7 min read 

The majority of people start trading to become affluent and gain financial independence. No one trades to lose money. Yet it often seems like people who lose their investments outnumber those who hit it big. No trader (even the most professional one) can win 100% of the deals, yet we can look into the main causes of money loss so that you could try to avoid them in the future.

1. Not knowing what you’re buying

Famous investor Peter Lynch made the idea of buying “what you know” popular. The logic here is dealing with the stocks that you understand. While this doesn’t mean that you should buy Tesla stock because you like Tesla Roadster, it could be a perfect starting point for additional research.

Remember to always do your homework on the stock. Spend some time on historical analysis, find out all the pro’s and con’s of investing in this stock. Many traders buy stocks in sectors that they don’t understand, simply following recommendations of market analysts. That’s a reckless strategy which leads to impulsive purchases and sells, since these investors can’t grasp the long-term perspectives of the stock.

2. Not following earnings reports

Warren Buffett was once asked how investors can make smarter decisions, he held up stacks of reports and said, “read 500 pages like this every day. That’s how knowledge builds up, like compound interest.”

Warren Edward Buffett is considered by some to be one of the most successful investors in the world
Warren Edward Buffett is considered by some to be one of the most successful investors in the world

Many investors ignore company’s most recent quarterly reports and conference calls. As a result, they fail to learn why a company beat or missed expectations during the quarter, and become oblivious to the upcoming challenges and headwinds that may influence their portfolio.

3. Overlooking forecasts and valuations

There are traders who rely on the technical analysis and merely follow the trend, thus ignoring the fundamental analysis and missing on the underlying business’ factors, growth and valuations. In such cases traders violate the core rules of the long-term investing, only fundamental analysis can give you an insight into why the company is growing and to determine if a stock is cheap based on fundamental valuation.

4. Selling winners and holding losers

Investors naturally want to sell winners and hold onto losers.
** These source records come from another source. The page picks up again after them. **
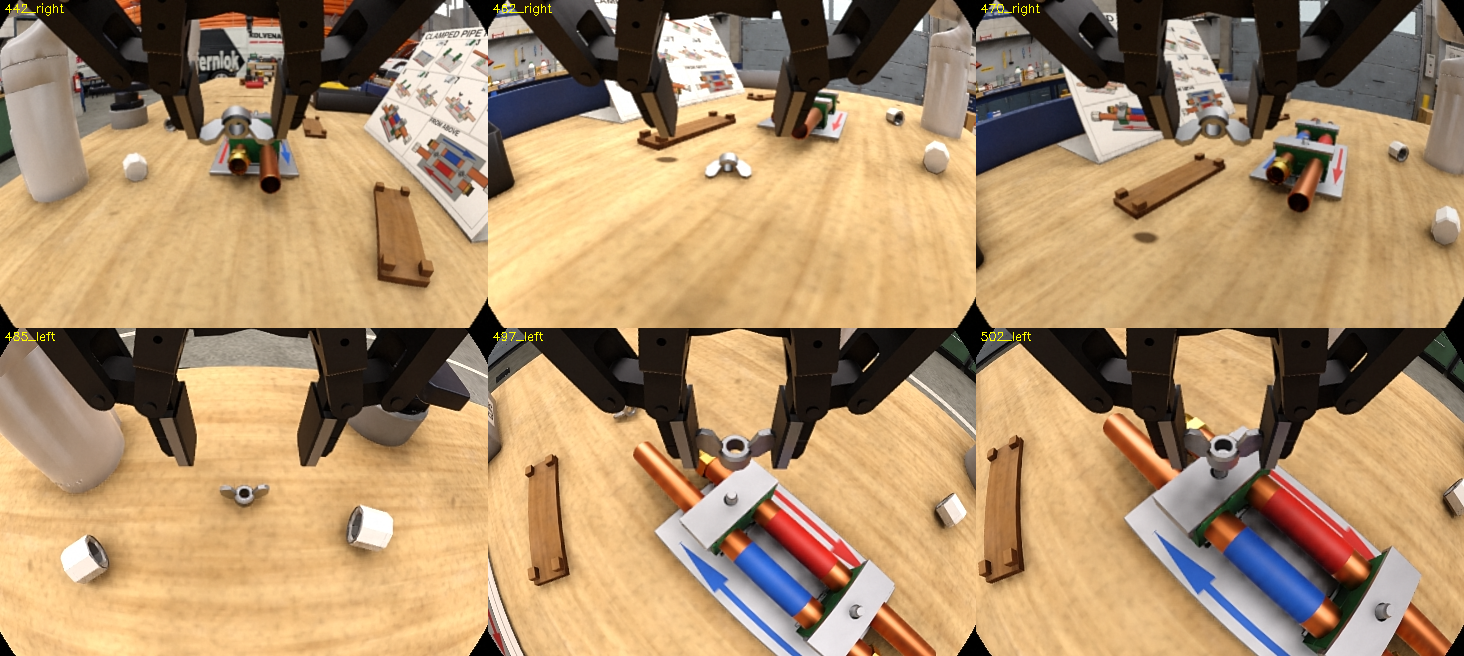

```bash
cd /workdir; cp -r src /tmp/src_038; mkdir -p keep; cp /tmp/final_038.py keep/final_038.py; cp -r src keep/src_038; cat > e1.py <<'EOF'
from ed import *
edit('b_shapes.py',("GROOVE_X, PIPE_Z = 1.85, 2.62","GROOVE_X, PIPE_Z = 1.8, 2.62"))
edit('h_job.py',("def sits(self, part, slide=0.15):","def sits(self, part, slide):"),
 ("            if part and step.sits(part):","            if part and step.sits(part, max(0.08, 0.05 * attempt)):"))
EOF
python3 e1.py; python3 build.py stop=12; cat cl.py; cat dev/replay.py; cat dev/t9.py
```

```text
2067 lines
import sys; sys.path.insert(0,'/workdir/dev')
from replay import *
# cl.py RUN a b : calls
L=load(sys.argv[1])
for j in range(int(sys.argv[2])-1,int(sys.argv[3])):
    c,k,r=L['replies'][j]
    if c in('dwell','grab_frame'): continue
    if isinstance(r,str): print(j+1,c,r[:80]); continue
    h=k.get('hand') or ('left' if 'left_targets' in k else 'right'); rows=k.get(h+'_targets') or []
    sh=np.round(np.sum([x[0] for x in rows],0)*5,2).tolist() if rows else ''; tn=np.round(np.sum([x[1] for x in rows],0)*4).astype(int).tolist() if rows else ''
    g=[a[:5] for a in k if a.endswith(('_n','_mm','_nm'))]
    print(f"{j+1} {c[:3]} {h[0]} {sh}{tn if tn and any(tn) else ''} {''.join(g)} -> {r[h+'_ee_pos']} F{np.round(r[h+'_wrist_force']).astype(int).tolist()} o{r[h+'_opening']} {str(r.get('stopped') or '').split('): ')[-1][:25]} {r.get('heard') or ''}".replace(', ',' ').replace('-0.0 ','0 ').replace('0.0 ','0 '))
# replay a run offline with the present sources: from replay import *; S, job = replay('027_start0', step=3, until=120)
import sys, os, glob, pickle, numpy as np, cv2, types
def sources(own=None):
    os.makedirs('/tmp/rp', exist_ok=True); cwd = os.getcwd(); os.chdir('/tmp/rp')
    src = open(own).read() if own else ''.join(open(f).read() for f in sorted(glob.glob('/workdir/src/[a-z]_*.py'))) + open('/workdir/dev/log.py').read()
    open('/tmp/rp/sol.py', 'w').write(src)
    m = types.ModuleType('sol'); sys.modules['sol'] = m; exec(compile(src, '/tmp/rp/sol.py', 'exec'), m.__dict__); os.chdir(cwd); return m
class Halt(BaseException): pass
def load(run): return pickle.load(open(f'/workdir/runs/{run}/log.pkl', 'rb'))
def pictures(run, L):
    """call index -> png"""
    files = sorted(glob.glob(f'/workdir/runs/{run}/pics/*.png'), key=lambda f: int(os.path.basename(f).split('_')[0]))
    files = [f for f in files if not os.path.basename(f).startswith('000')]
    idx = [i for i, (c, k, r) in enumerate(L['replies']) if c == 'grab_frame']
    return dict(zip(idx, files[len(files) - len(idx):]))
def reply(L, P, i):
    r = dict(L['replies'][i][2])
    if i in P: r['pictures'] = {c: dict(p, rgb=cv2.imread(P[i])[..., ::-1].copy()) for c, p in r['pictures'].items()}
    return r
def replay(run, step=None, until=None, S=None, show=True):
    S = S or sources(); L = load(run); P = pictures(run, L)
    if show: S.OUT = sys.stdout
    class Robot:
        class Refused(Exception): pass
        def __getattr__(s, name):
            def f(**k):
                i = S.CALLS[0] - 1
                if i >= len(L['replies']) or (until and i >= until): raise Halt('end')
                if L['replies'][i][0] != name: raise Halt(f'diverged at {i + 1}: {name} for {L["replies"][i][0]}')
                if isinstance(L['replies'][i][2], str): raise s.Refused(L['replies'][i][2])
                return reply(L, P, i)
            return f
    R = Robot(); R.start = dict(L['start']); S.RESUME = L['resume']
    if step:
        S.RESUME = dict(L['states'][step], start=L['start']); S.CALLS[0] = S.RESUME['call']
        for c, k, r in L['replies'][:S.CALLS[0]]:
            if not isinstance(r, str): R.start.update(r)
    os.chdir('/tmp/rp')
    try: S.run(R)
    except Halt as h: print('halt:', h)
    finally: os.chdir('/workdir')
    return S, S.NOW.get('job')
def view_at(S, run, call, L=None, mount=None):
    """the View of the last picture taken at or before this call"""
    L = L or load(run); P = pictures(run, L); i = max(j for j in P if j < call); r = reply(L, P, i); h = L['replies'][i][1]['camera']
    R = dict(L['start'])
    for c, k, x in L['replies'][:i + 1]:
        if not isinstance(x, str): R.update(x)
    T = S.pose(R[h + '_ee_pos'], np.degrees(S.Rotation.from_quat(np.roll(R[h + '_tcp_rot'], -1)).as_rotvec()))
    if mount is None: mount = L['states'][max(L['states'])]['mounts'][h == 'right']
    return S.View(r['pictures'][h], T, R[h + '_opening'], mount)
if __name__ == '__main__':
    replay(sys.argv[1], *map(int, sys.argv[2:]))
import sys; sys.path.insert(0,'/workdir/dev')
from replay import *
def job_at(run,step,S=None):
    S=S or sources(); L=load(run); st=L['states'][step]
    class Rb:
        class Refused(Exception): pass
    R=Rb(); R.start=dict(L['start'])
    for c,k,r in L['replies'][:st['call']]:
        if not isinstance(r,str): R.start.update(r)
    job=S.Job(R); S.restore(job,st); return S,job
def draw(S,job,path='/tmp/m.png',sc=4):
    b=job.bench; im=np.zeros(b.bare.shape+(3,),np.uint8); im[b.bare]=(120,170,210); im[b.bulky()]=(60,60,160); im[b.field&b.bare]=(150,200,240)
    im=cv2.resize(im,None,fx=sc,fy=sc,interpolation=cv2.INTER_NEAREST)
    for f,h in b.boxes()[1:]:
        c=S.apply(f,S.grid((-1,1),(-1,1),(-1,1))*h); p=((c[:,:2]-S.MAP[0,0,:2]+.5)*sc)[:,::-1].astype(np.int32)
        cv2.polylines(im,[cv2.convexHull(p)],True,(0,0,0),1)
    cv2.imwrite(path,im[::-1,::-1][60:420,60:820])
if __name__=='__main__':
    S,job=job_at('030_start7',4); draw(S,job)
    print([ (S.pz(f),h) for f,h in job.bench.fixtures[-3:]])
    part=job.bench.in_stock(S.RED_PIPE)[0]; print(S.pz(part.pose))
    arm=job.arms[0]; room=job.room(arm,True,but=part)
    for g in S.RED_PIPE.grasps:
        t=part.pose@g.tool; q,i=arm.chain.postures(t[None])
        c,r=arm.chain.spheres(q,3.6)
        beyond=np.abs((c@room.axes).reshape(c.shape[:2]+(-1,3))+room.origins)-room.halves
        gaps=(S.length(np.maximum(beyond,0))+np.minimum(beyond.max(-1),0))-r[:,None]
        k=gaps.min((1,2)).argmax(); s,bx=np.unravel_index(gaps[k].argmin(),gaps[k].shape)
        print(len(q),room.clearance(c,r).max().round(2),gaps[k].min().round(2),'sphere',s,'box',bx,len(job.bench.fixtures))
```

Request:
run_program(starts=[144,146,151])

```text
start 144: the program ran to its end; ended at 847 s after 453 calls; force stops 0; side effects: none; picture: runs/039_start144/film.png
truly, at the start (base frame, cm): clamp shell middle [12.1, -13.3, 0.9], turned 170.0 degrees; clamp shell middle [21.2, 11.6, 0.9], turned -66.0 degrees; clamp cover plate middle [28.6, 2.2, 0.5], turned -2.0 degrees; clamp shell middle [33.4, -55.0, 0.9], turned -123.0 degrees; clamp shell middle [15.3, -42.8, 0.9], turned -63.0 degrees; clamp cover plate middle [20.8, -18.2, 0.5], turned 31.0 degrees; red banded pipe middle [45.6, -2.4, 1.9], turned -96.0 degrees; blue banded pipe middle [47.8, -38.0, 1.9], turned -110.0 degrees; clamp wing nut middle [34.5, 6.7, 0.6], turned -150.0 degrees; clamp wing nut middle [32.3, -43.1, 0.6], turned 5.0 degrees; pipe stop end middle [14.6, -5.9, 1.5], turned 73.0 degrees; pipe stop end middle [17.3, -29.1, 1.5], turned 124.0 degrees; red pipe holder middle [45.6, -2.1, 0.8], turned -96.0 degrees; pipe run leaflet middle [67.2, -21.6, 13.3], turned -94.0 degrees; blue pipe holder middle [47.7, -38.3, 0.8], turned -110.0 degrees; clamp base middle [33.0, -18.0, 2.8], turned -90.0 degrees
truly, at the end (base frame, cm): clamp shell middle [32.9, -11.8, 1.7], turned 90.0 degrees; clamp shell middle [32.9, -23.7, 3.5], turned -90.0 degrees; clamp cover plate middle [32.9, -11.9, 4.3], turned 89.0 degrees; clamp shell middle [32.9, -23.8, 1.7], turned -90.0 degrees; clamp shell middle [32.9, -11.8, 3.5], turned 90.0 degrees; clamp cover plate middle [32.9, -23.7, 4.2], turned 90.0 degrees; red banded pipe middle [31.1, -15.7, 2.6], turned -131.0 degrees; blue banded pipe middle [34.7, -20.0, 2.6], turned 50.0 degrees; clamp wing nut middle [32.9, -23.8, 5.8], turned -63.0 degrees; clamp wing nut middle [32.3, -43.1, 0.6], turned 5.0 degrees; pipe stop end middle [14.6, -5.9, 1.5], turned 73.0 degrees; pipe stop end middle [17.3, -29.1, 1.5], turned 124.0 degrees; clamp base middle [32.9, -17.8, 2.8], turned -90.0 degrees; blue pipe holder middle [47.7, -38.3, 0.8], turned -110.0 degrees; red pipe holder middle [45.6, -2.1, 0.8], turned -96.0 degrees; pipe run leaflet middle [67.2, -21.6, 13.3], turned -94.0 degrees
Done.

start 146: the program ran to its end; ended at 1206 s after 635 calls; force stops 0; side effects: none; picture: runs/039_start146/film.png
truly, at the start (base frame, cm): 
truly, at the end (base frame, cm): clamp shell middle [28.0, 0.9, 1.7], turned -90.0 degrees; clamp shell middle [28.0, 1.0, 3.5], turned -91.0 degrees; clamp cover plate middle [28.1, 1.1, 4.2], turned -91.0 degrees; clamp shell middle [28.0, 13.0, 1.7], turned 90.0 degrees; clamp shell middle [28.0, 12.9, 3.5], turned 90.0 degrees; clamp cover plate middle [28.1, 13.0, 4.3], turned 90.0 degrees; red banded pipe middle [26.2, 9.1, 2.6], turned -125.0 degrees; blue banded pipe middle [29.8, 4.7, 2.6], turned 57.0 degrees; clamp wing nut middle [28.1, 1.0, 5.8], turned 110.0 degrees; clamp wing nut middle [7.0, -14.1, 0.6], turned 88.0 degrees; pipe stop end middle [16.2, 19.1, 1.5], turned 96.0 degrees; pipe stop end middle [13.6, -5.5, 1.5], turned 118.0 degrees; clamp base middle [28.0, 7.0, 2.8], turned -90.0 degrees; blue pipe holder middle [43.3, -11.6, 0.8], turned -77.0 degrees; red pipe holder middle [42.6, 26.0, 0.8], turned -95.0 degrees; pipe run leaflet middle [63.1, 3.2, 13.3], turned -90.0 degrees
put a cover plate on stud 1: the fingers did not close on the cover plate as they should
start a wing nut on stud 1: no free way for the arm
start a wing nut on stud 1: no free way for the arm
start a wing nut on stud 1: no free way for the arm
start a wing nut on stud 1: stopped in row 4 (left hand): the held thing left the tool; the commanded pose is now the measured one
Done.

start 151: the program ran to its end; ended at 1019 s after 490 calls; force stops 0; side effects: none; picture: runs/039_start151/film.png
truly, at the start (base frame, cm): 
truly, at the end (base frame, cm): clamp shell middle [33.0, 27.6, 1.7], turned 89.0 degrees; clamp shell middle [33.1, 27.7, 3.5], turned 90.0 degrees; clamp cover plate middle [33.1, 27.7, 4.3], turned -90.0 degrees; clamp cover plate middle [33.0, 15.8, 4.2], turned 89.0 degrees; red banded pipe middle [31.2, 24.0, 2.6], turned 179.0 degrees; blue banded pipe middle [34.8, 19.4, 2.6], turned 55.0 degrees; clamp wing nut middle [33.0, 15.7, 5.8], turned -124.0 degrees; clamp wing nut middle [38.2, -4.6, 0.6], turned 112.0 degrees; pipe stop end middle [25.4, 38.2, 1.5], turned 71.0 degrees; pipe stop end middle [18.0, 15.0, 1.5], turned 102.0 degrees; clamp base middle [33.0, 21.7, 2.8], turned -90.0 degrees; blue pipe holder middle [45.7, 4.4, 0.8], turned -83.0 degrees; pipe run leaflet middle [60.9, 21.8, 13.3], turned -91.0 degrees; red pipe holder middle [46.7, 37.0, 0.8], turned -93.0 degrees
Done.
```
That’s because they’re constantly afraid that their gains will be erased, and always hopeful that they can recover their losses.

History shows us how disastrous selling winners can be. If you had invested $10,000 in Amazon’s (NASDAQ:AMZN) IPO in 1997, you would have received 555 shares. After three splits in 1998 and 1999, your share count would have risen to 6,660. That stake would be worth $5.8 million today. Imagine how you would feel if you had sold that stake the first time it doubled, tripled, or even quadrupled.

As for losers we can look at BlackBerry (NASDAQ:BBRY), which lost 95% of its market value over the past decade. Investors who believed that the former smartphone market leader would make a comeback (in phones, tablets, or software) were repeatedly disappointed.

Chinese firm TCL launched a new device under the diminished BlackBerry brand in February. $549 smartphone runs on Google's Android OS
Chinese firm TCL launched a new device under the diminished BlackBerry brand in February

5. Failing to diversify

One of the easiest ways to lose money in the stock market is to not diversify. Investing in one single stock might be great if that stock goes up, but you’ll be in big trouble when it comes plunging down.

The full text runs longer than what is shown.